Too often in war films we don’t get characters as human and as layered as SSG William James; instead, we get caricatures — hunky heroes (here’s looking at you, Ben Affleck/Capt. Rafe McCawley) or mouthy wild cards like Robert Duvall’s napalm-loving Lt. Col. Bill Kilgore. With “The Hurt Locker,” director Kathryn Bigelow seems intent on changing that without skimping on the tension, the action or the explosions. Using hand-held cameras, she creates a war film that feels not shaky or low-budget but surprisingly intimate. What this technique can do is perfectly amazing: every grimace, every bullet wound, every bead of sweat gets up-close-and-personal treatment. These cameras transplant viewers to the streets of Baghdad, staring down the barrel of improvised explosive devices (IEDs) wired with enough firepower to KO a city block and everyone in it. Bigelow’s reliance on this technique infuses every frame of the film with nail-biting intensity. When an IED blows, we feel the vibrations and taste the sand. This is war at the hot, dirty ground level.

Yet as impressive as Bigelow’s vision is, it’s scriptwriter Mark Boal’s characters that make “The Hurt Locker” one of the most personal and psychologically intriguing war films ever made. Renner’s SSG James is a commanding figure, but so are his fellow soldiers. James steps in as team leader of the Bravo Company’s Explosive Ordnance Disposal (EOD) unit, and the company members — Sgt. Sanborn and Spc. Owen Eldridge (Brian Geraghty, nicely capturing the anguish of a man not prepared for what he’s seeing), still smarting from witnessing the original team lead’s death — immediately distrust James. He’s reckless to a fault, pulling off his headset to dismantle an IED hidden in an abandoned car. When a cabbie is mistaken as an insurgent and gets roughed up, James is dependably cavalier: “If he wasn’t an insurgent before, he is now.” He doesn’t rely on his team members for intel and charges head-first into unknown situations. Both Sanborn and Eldridge sense a recklessness in their superior that frightens them, and they know James isn’t in this for patriotic reasons. Mackie, a remarkably subtle actor, communicates his wariness and weariness through his eyes; in a later scene with Renner, he is more blunt about his feelings: “I’m not ready to die.”

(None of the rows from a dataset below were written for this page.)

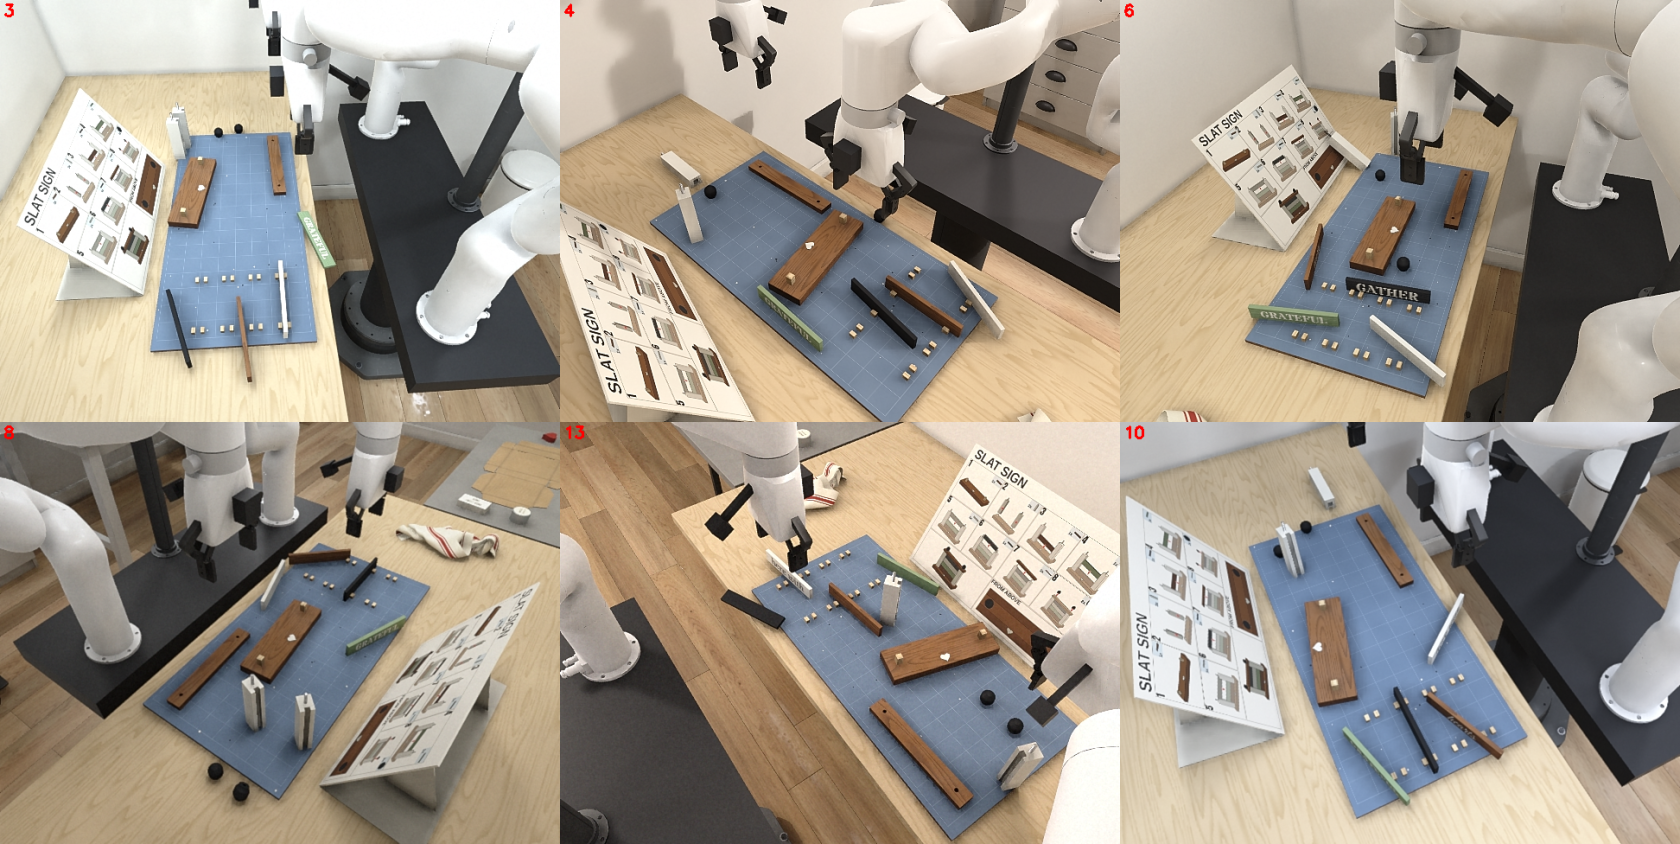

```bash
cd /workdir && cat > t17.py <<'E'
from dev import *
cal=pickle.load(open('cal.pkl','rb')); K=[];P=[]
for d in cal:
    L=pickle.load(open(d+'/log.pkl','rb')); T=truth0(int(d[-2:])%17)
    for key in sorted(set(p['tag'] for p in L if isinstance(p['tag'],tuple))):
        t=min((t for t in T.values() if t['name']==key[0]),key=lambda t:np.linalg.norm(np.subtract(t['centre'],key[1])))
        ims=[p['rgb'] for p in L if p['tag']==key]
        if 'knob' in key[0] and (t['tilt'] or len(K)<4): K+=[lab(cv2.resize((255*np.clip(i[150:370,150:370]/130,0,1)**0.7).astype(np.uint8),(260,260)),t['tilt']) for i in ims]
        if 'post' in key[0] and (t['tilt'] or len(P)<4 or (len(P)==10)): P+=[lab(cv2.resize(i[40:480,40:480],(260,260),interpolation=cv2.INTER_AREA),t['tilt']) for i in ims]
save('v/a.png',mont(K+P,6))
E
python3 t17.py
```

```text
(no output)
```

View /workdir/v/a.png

Renner is alternately fierce and quietly devastating, but never does he shy away from showing us a man acutely aware he has a problem but likes the charge too much to stop. Renner also finds an undercurrent of pride in SSG James, a thoroughly ordinary father/husband (to Evangeline Lily, whose few scenes are poignant) in civilian life but an extraordinary soldier.

At the film’s beginning, Bigelow provides what seems like an ominous warning: “War is a drug.” But by the end of “The Hurt Locker,” New York Times war correspondent Chris Hedges’ quote seems less like an admonition and more like a thought-provoking, very uncomfortable question. In war, Bigelow seems to prompt us, who do we really want on the battlefield — the soldier longing for home whose head isn’t quite in the game, or the reckless fighter who just can’t get enough, the one dashing right into the smoke wearing the grin of a junkie with an empty needle in his vein? Only the boldest director would dare shine a light into that dark corner of the human mind, and only a movie as good as “The Hurt Locker” would make us consider the repercussions of our honest answer.